Julia Bluhm is a fourteen-year-old who has been blogging for SPARK Summit, an organization that mobilizes girls to advocate against the sexualization of young women, for a little over a year. It wasn’t until she became involved with SPARK that she started to become passionate about the issues of how girls are portrayed in the media and the use of Photoshop in the media. After discussing it with the SPARK team, Julia volunteered to write a petition targeting Seventeen Magazine, asking them to Photoshop their models less. Since then, Julia and the SPARK team have been able to meet with the Editor-in-Chief of the magazine, get over 80,000 signatures on the petition, and get Seventeen to make a public promise that they won’t Photoshop their models’ bodies or faces. Now SPARK is doing another petition targeting Teen Vogue. Julia is still blogging for SPARK, and keeping her eyes open for anything else she wants to help change. See her video “If you don’t like something, change it” video to see what really put her on the map.

Twitter: @Juliab3398

 

Gabi Gregg, Panelist

Gabi Gregg is the creater of the plus size fashion and personal style blog GABIFRESH (formerly “Young, Fat and Fabulous”), which she started in October 2008. Named one of the Ten Best Fashion Blogs by the Guardian, it has been featured in numerous publications including InStyleGlamourTeen Vogue, andSeventeen. She works as a freelance fashion stylist and writer, contributing regularly to Refinery29 and Vogue.it.

Twitter: @gabifresh

 

Lindy West, Panelist

Lindy West is a writer, humorist, and cultural critic based in Seattle, Washington. After seven years as a film reviewer and editor for The Stranger(Seattle’s alternative newsweekly), she signed on as a Staff Writer at Jezebel.com, where she attempts to make social justic palatable by disguising it as entertainment.

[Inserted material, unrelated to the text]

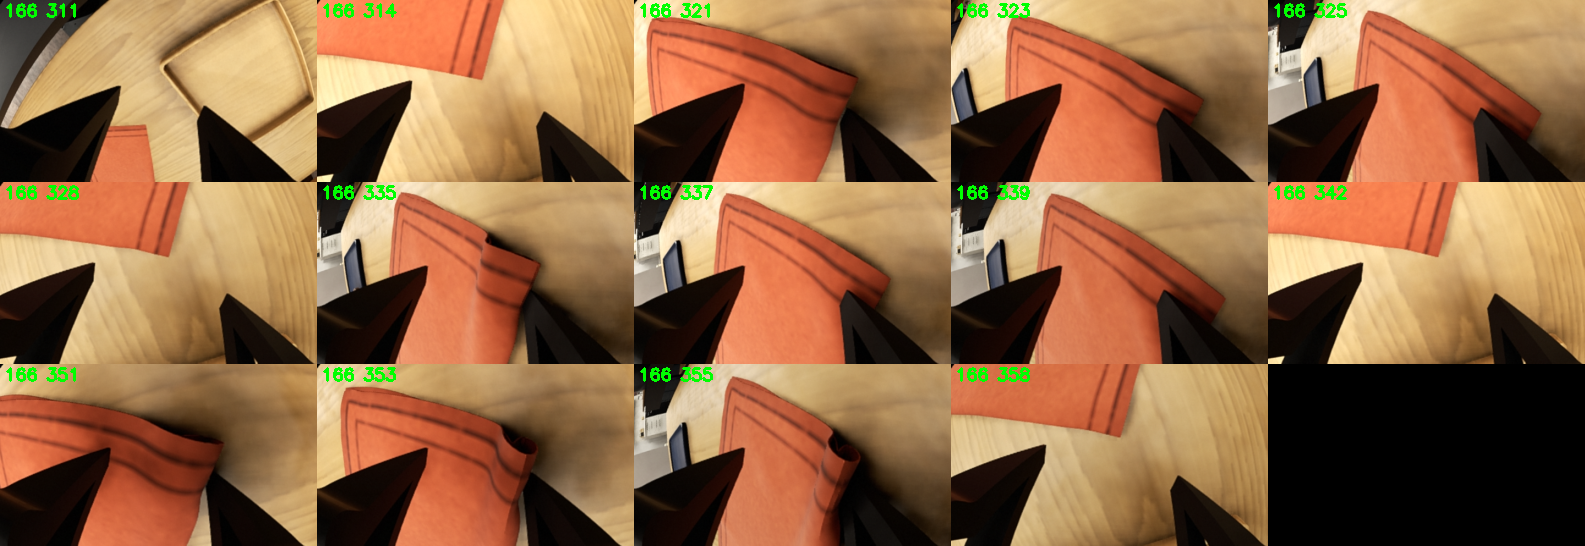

She specializes in angry, hilarious polemics on racism, sexism, and human bodies. Her work has also appeared in GQ, the Guardian, the Daily Telegraph, the New York Daily NewsVulture, Cracked.com, msnbc.com, and others.

Twitter: @thelindywest

 

Sara Ziff, Panelist 

Sara Ziff is a fashion model, a documentary filmmaker, and a community organizer. Scouted at age 14 by a photographer in New York, Ziff rocketed to the top of the industry in her teens, walking for designers including Chanel and Marc Jacobs at all the world’s fashion weeks while notching up magazine covers and ad campaigns for the likes of Calvin Klein and Tommy Hilfiger. Her and other models’ experiences in the industry formed the basis for her acclaimed 2009 feature film, Picture Me, a video diary that sheds light on poor working conditions in this unregulated business. Following the release of Picture Me, Sara worked with the Fashion Law Institute at Fordham Law School to form the Model Alliance, a nonprofit that aims to give fashion models a voice in their work, and to promote fair labor standards throughout the fashion supply chain. Sara graduated with honors from Columbia University with a degree in political science.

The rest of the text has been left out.